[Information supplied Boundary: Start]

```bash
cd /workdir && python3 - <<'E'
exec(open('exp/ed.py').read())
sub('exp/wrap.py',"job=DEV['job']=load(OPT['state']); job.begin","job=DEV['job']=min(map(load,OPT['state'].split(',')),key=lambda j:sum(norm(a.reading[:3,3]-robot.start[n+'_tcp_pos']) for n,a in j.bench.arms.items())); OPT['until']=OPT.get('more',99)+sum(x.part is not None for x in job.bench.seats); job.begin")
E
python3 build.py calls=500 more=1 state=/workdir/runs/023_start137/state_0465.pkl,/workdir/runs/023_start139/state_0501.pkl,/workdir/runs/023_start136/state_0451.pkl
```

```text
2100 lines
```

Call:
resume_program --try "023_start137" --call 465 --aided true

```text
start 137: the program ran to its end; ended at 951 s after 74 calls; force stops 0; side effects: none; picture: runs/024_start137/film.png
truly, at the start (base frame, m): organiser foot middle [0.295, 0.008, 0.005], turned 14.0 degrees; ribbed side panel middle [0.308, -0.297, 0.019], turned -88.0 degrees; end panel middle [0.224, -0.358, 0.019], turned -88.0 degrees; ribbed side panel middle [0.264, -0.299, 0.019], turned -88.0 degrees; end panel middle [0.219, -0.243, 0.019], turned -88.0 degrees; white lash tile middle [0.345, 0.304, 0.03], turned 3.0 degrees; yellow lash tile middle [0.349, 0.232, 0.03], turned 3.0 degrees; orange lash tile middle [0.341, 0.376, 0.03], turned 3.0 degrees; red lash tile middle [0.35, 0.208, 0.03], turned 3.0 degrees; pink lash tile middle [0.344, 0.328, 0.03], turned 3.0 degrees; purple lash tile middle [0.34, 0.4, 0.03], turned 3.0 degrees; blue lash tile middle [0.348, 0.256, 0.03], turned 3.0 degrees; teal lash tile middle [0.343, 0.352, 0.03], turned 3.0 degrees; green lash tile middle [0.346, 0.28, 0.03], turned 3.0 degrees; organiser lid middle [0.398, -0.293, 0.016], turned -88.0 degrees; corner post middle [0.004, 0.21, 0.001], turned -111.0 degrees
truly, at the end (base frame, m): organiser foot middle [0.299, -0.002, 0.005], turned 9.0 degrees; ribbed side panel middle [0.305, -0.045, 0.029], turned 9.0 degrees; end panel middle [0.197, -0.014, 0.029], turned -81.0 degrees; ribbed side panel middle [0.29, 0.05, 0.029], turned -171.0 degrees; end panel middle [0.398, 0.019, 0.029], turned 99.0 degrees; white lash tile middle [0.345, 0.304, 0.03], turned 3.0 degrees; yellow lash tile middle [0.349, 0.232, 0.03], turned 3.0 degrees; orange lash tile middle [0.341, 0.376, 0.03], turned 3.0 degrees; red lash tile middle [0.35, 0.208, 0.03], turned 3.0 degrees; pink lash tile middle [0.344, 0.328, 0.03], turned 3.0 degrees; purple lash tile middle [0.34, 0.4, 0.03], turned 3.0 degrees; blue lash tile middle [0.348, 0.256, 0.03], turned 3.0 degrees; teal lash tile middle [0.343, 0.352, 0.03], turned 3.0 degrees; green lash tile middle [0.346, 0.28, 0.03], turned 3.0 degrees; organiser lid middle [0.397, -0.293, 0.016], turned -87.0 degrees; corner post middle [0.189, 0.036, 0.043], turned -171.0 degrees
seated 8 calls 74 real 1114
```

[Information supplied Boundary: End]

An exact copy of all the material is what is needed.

```bash
cd /workdir && python3 - <<'E'
exec(open('exp/ed.py').read())
sub('exp/wrap.py',"job=DEV['job']=load(OPT['state']); job.begin","job=DEV['job']=min(map(load,OPT['state'].split(',')),key=lambda j:sum(norm(a.reading[:3,3]-robot.start[n+'_tcp_pos']) for n,a in j.bench.arms.items())); OPT['until']=OPT.get('more',99)+sum(x.part is not None for x in job.bench.seats); job.begin")
E
python3 build.py calls=500 more=1 state=/workdir/runs/023_start137/state_0465.pkl,/workdir/runs/023_start139/state_0501.pkl,/workdir/runs/023_start136/state_0451.pkl
```

```text
2100 lines
```

Call:
resume_program --try "023_start137" --call 465 --aided true

```text
start 137: the program ran to its end; ended at 951 s after 74 calls; force stops 0; side effects: none; picture: runs/024_start137/film.png
truly, at the start (base frame, m): organiser foot middle [0.295, 0.008, 0.005], turned 14.0 degrees; ribbed side panel middle [0.308, -0.297, 0.019], turned -88.0 degrees; end panel middle [0.224, -0.358, 0.019], turned -88.0 degrees; ribbed side panel middle [0.264, -0.299, 0.019], turned -88.0 degrees; end panel middle [0.219, -0.243, 0.019], turned -88.0 degrees; white lash tile middle [0.345, 0.304, 0.03], turned 3.0 degrees; yellow lash tile middle [0.349, 0.232, 0.03], turned 3.0 degrees; orange lash tile middle [0.341, 0.376, 0.03], turned 3.0 degrees; red lash tile middle [0.35, 0.208, 0.03], turned 3.0 degrees; pink lash tile middle [0.344, 0.328, 0.03], turned 3.0 degrees; purple lash tile middle [0.34, 0.4, 0.03], turned 3.0 degrees; blue lash tile middle [0.348, 0.256, 0.03], turned 3.0 degrees; teal lash tile middle [0.343, 0.352, 0.03], turned 3.0 degrees; green lash tile middle [0.346, 0.28, 0.03], turned 3.0 degrees; organiser lid middle [0.398, -0.293, 0.016], turned -88.0 degrees; corner post middle [0.004, 0.21, 0.001], turned -111.0 degrees
truly, at the end (base frame, m): organiser foot middle [0.299, -0.002, 0.005], turned 9.0 degrees; ribbed side panel middle [0.305, -0.045, 0.029], turned 9.0 degrees; end panel middle [0.197, -0.014, 0.029], turned -81.0 degrees; ribbed side panel middle [0.29, 0.05, 0.029], turned -171.0 degrees; end panel middle [0.398, 0.019, 0.029], turned 99.0 degrees; white lash tile middle [0.345, 0.304, 0.03], turned 3.0 degrees; yellow lash tile middle [0.349, 0.232, 0.03], turned 3.0 degrees; orange lash tile middle [0.341, 0.376, 0.03], turned 3.0 degrees; red lash tile middle [0.35, 0.208, 0.03], turned 3.0 degrees; pink lash tile middle [0.344, 0.328, 0.03], turned 3.0 degrees; purple lash tile middle [0.34, 0.4, 0.03], turned 3.0 degrees; blue lash tile middle [0.348, 0.256, 0.03], turned 3.0 degrees; teal lash tile middle [0.343, 0.352, 0.03], turned 3.0 degrees; green lash tile middle [0.346, 0.28, 0.03], turned 3.0 degrees; organiser lid middle [0.397, -0.293, 0.016], turned -87.0 degrees; corner post middle [0.189, 0.036, 0.043], turned -171.0 degrees
seated 8 calls 74 real 1114
```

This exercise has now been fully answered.